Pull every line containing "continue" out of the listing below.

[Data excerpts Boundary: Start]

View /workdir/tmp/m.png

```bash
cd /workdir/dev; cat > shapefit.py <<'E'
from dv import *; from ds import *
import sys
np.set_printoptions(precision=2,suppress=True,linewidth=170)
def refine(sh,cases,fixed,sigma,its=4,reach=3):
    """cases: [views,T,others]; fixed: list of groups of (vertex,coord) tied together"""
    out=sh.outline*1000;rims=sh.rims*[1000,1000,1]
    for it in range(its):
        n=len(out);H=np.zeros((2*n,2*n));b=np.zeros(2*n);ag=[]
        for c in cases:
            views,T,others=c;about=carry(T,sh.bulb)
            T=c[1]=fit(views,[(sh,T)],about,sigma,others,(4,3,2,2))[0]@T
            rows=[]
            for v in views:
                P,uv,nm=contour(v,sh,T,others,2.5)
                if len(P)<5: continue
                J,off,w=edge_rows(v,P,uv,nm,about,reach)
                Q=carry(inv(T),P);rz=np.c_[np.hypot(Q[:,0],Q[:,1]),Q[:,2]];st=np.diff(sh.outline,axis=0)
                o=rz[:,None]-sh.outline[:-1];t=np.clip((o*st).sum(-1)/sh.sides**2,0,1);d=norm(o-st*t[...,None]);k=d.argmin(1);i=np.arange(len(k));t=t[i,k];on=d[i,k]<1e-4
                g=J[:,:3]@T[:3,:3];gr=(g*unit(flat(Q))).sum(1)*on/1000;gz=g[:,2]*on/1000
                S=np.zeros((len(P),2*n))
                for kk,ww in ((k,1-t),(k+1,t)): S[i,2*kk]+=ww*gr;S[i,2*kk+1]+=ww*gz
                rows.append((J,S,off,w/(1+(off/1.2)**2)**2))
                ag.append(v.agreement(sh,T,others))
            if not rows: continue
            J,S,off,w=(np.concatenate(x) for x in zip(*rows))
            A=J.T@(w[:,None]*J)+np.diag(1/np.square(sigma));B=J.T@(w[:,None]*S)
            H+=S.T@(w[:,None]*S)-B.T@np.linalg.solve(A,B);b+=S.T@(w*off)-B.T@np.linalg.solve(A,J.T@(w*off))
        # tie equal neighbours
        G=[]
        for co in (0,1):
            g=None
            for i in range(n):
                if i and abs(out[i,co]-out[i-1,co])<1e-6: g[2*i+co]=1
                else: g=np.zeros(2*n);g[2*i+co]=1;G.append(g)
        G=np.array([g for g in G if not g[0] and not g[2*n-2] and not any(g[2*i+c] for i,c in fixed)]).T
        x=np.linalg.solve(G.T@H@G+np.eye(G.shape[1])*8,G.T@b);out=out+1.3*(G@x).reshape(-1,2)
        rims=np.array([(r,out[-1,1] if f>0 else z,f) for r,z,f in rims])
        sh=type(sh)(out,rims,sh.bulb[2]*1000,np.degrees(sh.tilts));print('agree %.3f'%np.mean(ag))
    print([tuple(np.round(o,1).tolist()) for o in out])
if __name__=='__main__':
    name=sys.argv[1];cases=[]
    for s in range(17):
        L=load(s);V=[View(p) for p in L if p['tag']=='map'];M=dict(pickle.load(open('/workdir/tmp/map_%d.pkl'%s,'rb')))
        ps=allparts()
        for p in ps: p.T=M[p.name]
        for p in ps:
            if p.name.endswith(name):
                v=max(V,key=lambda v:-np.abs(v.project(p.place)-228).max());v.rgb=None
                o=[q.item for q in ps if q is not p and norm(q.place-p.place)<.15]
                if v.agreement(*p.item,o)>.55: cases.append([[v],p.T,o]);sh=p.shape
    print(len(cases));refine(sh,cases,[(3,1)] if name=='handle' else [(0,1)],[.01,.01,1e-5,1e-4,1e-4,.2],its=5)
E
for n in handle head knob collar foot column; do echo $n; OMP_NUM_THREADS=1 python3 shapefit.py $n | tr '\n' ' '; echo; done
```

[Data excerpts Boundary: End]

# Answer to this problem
                if len(P)<5: continue
            if not rows: continue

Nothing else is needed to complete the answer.